About 2,000 students who left Arlington Public Schools after buildings shuttered in March 2020 have indicated they will not be returning this fall, according to APS staff.
This enrollment information — which could alter the budget for the 2021-2022 school year — landed in the laps of the Arlington School Board and school administrators during a budget work session Tuesday evening.
The problem? School Board members are slated to vote on the $700 million budget tomorrow (Thursday) and APS administrators say they do not have enough time to draw meaningful conclusions about how the budget will be impacted.
During the work session, however, School Board members asked staff to try anyway. They said recalibrating the budget for 2,000 fewer children could knock down the $11-$15 million budget deficit that APS is facing and could determine how the board votes to compensate staff.
(Since the School Board adopted a proposed budget in early April, which then included a $14.9 million deficit, Superintendent Francisco Durán and board members have proposed changes lowering the deficit to $11 million.)

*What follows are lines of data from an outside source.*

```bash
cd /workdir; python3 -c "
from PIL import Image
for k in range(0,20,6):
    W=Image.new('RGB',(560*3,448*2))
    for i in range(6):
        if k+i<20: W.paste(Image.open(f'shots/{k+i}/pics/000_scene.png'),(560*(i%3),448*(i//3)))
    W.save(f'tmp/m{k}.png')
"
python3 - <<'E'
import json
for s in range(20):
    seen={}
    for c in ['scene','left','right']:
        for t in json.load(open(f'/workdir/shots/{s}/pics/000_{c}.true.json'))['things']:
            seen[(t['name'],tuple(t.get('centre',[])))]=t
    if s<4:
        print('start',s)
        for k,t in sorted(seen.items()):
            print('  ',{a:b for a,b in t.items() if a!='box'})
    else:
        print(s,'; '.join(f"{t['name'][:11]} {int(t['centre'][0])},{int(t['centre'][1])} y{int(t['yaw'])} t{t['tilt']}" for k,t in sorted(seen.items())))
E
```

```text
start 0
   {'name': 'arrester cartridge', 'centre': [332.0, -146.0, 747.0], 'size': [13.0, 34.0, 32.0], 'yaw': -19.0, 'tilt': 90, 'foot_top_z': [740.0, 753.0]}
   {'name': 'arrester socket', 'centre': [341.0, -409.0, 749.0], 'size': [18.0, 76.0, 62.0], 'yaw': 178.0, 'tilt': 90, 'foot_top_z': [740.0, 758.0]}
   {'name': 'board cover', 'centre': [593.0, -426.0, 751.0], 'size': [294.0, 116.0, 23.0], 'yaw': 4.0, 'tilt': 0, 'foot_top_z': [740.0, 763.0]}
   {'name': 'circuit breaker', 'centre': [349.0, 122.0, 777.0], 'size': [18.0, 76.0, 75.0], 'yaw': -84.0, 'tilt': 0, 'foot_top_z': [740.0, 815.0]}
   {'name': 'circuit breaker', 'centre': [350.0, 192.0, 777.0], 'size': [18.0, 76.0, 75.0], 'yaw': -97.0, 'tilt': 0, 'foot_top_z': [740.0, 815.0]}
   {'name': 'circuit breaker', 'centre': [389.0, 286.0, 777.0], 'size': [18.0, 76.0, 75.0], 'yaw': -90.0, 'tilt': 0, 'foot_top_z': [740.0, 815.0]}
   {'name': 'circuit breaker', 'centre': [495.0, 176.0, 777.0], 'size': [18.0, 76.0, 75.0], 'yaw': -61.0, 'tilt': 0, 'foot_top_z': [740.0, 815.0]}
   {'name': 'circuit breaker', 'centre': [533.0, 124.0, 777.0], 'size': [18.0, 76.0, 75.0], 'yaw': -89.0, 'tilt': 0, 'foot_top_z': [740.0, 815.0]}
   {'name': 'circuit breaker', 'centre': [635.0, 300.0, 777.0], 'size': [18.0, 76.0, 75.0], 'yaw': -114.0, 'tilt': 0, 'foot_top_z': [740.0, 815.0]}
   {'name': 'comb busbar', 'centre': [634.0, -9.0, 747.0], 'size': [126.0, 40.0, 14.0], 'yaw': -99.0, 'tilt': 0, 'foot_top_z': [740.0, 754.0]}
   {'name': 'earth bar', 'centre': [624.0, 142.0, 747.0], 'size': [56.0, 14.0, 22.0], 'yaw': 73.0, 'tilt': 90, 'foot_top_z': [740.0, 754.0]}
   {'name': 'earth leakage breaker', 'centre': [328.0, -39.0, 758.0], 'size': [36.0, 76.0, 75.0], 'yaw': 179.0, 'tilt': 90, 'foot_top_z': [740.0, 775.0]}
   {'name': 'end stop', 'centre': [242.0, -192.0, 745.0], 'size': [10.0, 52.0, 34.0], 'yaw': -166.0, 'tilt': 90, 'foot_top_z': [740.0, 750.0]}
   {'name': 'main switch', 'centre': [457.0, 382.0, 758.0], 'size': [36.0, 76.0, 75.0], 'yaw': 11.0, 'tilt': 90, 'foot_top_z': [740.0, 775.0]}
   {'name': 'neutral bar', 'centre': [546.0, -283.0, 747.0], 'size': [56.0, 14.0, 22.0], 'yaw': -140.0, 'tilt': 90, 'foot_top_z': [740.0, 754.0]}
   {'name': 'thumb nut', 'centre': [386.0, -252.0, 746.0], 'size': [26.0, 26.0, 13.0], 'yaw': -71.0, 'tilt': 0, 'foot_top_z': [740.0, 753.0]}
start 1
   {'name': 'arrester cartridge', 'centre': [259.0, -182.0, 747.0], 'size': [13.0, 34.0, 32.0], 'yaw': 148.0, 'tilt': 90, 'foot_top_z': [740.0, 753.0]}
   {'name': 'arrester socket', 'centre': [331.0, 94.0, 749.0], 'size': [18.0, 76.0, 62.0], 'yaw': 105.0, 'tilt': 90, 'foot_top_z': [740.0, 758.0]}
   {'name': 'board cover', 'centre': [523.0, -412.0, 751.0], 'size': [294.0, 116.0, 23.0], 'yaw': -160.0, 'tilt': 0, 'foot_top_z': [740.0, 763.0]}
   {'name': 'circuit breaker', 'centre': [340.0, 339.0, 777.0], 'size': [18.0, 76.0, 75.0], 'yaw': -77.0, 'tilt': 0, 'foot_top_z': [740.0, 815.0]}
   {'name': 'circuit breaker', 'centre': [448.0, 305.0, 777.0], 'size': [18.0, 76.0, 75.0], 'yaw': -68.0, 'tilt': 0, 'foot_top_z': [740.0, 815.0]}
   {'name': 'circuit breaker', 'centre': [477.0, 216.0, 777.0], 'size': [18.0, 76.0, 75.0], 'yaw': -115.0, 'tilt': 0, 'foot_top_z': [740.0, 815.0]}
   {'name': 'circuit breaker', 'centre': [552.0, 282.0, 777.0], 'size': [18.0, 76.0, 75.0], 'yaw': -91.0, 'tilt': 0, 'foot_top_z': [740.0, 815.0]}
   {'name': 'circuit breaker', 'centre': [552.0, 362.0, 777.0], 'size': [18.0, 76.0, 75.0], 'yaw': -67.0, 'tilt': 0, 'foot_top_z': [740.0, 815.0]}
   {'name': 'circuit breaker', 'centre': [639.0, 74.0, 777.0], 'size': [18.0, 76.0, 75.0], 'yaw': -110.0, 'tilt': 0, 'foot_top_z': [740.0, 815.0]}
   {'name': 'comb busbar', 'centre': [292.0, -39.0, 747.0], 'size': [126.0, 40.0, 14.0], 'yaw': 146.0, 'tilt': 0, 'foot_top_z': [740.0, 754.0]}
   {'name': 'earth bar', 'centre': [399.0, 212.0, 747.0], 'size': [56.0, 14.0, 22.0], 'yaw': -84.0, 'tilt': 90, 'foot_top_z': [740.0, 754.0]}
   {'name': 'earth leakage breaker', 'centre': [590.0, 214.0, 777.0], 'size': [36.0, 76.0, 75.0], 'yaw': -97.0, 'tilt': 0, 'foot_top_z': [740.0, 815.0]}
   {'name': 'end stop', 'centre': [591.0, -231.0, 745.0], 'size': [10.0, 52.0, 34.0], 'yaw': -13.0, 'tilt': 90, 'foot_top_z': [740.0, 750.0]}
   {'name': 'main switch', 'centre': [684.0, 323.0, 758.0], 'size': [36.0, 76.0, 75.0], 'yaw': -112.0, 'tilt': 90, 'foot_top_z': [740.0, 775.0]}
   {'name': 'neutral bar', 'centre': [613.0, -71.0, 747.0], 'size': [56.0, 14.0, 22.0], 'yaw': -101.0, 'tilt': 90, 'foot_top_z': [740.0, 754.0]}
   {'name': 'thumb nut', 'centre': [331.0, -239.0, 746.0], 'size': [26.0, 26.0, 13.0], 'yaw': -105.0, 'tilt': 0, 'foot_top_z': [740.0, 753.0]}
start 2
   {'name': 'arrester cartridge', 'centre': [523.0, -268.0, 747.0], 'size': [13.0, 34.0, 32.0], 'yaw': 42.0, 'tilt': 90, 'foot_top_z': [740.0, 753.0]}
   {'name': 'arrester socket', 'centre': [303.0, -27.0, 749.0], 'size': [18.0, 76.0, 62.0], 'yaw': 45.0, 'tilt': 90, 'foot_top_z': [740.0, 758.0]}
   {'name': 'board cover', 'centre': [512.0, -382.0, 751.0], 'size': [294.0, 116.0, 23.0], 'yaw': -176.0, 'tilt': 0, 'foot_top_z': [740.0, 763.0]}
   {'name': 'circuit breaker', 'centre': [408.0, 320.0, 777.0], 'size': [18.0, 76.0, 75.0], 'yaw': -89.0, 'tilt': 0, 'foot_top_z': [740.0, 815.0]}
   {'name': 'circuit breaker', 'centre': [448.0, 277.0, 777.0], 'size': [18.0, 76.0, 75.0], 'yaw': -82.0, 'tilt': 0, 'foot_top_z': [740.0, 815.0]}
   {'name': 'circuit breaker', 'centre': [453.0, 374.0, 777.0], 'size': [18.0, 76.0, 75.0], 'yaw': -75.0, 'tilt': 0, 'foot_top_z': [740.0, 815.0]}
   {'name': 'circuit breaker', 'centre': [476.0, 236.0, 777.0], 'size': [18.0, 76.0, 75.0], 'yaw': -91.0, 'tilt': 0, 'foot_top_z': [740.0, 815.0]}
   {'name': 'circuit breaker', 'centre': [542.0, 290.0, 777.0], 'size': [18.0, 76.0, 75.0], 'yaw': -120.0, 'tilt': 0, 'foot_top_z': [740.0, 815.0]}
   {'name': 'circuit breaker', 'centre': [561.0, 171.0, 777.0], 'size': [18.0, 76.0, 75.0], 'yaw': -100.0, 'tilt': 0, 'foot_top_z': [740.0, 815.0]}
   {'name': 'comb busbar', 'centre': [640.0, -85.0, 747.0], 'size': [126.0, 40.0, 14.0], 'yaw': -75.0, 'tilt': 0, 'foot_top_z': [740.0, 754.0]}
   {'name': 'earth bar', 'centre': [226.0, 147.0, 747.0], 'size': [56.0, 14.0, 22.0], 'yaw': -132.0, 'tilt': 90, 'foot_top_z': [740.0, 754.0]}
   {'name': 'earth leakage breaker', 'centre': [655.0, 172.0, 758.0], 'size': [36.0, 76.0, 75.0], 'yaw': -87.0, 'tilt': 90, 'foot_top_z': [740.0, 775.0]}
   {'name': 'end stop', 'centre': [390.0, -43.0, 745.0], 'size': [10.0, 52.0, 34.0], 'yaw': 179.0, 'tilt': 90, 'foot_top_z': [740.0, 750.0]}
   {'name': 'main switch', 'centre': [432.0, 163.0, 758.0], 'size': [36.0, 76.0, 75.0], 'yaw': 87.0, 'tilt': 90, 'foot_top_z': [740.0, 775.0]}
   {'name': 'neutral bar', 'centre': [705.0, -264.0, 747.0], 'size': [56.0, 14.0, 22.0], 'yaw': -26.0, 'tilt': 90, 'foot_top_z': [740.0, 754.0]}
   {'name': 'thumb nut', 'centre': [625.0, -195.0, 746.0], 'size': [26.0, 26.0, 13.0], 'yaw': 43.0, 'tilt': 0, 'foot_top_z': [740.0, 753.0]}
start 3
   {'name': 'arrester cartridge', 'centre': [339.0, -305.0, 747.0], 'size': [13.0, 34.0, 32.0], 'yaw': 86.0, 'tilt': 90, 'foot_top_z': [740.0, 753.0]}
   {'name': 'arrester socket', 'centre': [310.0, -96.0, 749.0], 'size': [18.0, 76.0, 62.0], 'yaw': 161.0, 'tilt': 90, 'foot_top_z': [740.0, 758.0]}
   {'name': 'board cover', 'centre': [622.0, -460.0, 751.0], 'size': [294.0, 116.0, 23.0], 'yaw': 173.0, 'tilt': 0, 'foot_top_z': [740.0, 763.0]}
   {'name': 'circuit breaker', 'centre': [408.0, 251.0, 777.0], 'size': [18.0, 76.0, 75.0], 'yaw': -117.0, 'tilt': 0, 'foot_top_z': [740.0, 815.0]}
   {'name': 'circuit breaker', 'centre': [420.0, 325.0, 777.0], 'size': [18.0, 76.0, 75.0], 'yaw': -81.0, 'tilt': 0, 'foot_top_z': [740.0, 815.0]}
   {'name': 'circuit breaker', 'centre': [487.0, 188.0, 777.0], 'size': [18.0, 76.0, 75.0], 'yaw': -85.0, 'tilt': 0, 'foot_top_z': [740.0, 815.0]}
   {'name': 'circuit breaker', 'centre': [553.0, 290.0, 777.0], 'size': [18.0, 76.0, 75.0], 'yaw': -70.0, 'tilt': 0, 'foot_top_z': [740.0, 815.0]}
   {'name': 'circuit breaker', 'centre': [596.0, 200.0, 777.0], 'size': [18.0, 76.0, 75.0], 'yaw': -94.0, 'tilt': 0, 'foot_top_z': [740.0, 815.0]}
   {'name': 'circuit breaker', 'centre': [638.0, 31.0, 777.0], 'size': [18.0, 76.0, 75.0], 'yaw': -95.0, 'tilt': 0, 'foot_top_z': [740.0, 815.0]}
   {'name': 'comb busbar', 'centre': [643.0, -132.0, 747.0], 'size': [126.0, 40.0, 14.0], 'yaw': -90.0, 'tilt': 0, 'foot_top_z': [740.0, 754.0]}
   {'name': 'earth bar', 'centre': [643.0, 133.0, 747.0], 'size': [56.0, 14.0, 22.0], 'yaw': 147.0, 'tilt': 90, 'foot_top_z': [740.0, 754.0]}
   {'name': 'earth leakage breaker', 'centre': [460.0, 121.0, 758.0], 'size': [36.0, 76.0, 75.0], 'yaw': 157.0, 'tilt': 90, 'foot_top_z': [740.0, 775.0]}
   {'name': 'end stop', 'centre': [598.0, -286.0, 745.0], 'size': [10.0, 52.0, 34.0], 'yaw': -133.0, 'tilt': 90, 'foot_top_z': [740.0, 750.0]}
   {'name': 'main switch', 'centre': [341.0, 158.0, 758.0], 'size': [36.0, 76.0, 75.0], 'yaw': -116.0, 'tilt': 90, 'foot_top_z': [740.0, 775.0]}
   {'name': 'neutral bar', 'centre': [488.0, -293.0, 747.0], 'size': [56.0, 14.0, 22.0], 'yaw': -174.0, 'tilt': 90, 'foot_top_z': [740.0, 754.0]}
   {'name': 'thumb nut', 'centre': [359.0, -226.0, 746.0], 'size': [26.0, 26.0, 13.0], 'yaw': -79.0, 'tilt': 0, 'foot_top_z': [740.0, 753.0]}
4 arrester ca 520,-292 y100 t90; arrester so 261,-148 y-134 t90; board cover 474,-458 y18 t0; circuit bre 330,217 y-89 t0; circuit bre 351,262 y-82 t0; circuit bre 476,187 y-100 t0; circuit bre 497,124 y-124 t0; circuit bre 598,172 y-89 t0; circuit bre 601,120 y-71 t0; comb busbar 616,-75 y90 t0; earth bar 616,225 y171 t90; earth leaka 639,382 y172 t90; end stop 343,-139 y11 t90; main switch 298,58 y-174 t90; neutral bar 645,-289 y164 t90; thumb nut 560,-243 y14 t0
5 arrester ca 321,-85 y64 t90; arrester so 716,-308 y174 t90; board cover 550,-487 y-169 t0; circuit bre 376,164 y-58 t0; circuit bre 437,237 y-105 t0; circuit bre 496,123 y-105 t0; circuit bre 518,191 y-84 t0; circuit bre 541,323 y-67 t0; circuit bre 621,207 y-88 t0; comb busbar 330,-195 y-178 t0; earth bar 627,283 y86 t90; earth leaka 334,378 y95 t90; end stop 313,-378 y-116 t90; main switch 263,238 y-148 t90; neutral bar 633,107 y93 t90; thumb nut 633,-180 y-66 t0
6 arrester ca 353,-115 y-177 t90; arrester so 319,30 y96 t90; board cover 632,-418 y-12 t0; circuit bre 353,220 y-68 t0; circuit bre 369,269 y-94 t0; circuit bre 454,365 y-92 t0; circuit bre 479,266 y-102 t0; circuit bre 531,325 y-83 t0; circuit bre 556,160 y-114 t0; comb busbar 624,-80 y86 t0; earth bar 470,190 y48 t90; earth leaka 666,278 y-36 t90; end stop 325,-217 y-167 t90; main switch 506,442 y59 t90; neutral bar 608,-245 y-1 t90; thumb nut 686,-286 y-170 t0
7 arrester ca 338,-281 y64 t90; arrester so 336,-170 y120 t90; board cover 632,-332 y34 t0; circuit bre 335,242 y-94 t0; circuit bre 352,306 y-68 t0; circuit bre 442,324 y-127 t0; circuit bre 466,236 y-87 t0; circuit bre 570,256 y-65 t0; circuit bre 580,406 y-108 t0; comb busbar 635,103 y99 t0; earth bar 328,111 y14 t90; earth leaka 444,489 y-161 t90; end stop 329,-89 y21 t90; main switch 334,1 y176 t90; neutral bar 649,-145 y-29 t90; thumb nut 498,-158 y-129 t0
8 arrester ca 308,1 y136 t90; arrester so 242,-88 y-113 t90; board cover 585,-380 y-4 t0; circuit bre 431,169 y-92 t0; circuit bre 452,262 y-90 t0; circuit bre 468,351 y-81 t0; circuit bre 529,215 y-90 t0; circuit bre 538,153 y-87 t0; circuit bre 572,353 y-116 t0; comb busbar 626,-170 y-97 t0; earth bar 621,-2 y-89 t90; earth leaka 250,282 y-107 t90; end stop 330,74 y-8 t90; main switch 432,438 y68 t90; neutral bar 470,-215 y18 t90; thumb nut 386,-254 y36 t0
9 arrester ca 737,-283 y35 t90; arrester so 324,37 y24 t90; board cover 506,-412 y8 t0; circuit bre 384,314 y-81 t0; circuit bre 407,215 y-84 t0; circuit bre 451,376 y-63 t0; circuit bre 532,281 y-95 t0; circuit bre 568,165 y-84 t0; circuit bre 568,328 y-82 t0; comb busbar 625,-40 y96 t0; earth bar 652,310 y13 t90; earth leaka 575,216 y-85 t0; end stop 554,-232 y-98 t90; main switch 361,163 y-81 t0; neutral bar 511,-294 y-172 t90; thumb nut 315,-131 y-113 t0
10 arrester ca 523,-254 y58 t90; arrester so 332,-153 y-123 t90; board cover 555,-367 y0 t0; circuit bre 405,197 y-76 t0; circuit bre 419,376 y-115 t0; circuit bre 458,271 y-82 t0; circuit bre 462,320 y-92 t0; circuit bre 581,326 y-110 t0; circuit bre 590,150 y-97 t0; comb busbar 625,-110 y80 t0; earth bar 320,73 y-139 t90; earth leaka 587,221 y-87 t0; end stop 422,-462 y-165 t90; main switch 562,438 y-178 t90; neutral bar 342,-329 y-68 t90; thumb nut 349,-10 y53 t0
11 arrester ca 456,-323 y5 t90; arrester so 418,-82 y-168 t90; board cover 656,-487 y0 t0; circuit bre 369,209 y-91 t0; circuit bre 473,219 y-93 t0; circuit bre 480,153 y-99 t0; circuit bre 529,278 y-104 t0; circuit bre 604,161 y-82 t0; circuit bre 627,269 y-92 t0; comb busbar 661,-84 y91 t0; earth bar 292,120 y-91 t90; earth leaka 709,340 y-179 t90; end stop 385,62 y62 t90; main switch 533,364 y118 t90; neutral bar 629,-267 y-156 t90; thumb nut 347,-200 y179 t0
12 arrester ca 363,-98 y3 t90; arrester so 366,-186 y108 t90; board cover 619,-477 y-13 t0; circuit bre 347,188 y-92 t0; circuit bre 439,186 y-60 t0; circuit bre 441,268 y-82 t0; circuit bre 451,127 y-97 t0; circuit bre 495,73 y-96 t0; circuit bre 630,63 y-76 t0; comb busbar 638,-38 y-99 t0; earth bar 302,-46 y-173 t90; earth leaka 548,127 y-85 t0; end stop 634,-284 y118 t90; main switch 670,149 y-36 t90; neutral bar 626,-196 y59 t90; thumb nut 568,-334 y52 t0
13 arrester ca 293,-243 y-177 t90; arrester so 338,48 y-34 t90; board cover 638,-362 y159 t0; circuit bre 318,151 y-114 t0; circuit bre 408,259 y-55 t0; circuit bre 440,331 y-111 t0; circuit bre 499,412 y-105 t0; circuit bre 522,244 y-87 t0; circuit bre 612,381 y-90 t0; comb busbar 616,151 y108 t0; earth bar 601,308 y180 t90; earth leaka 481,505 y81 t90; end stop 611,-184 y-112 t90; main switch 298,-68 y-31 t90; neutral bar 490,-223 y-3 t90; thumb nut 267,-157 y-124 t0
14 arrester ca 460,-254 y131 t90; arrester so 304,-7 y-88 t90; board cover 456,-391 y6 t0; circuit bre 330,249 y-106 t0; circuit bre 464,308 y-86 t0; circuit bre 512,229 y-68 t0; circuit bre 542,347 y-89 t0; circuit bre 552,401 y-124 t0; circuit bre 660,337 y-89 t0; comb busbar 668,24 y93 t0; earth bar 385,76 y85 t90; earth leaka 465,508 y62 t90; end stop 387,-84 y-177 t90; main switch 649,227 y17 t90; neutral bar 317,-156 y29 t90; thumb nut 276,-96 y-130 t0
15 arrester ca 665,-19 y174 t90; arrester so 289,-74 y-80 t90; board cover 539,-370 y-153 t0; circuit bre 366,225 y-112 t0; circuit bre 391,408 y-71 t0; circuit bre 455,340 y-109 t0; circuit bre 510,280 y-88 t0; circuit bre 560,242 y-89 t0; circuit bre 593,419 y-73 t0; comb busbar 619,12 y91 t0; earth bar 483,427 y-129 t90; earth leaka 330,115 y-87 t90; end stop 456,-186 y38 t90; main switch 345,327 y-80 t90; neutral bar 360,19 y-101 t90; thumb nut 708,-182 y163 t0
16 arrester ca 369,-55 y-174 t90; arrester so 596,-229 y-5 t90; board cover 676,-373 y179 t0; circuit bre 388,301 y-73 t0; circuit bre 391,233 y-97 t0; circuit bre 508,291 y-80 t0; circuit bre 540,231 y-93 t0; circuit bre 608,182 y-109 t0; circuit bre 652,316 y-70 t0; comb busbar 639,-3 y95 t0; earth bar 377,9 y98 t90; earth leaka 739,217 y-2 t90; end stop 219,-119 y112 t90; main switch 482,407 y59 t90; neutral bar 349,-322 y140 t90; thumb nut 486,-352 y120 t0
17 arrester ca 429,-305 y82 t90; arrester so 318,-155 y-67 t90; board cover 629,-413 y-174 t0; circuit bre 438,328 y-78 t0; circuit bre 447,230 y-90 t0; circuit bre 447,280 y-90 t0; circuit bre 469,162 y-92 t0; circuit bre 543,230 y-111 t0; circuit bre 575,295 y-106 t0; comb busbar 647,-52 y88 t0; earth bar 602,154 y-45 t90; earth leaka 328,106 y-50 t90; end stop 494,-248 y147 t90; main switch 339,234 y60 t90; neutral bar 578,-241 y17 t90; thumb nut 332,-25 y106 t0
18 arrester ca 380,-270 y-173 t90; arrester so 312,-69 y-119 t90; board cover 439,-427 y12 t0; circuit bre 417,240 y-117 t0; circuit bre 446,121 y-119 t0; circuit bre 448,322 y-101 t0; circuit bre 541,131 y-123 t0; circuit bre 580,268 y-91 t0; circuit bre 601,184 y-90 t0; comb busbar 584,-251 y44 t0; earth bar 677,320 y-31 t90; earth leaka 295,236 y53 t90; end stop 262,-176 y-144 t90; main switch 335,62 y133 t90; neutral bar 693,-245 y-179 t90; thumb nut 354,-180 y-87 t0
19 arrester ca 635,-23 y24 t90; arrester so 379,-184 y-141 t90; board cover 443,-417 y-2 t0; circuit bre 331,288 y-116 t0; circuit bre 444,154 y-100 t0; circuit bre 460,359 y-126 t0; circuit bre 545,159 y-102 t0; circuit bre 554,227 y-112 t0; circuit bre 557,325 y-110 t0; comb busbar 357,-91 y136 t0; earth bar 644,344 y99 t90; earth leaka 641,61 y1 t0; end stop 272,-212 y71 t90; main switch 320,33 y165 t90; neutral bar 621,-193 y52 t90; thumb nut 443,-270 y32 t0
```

“Our budget is funding for at least some students who we assumed would be part of our enrollment who are not,” Vice Chair Barbara Kanninen said. “We can’t not do anything with this information. I don’t know how we’re going to pull it off that quickly, but we have to: We owe it to the taxpayers of Arlington and we owe it to our staff, not to lowball them on compensation because we couldn’t figure out where the students will be.”
Durán cautioned against using the information to cut down on staffing without knowing more information. He vowed to provide more details tomorrow.
“We still need a deeper analysis to understand what the implications are,” he said.
APS previously projected 29,653 students would be enrolled in the school system next year. On multiple occasions, staff members have said they calculated the increase based on numbers from 2019, as 2020 was too irregular of a year given the pandemic.
But Lisa Stengle, Executive Director of Planning & Evaluation for APS, said the new survey responses are just one piece in a bigger puzzle of figuring out what next school year’s enrollment will look like.
“This number is about students who left, but we also have the intent-to-return surveys, we have new families not counted in this, and five years ago, we had the largest number of births to Arlington parents in quite a period of time,” Stengle said. “There are a lot of other factors. We need time to work all of those through. This is trying to estimate human behavior in a pandemic that we don’t have patterns for.”
Board member Reid Goldstein, however, said it is public knowledge at this point that members of the board believe 29,653 students is an overestimation. During the budget process, board members asked APS to calculate the savings if enrollment dropped to 28,500 students; staff said APS would save $5.9 million under such a scenario.
“This new information about 2,000 students planning not to come back is really giving me a lot of heartburn, given the budget that’s a day and a half away,” he said.
Kanninen brought up the enrollment news halfway through the meeting, which, up until then, had included a lengthy discussion on the myriad employee compensation plans the board will have to choose from.
Taking into account one compensation plan and the several million dollars in new budget cuts, APS faces an $11 million budget deficit. Meanwhile, a plan that provides a 1.5% cost of living increase at the start of the year — favored by a number of APS teachers and staff — would increase the deficit to $13.9 million.
Another option would provide a state-recommended 2% cost of living increase to all staff and would make APS eligible for $657,783 in state funding. Some School Board members said they want to take advantage of this funding and supported this option which would increase the deficit to nearly $16 million.
Board member David Priddy said by his math, the enrollment drop would save APS $8.3 million, and would cover any of the compensation plans.
“I think that we should pursue that,” he said.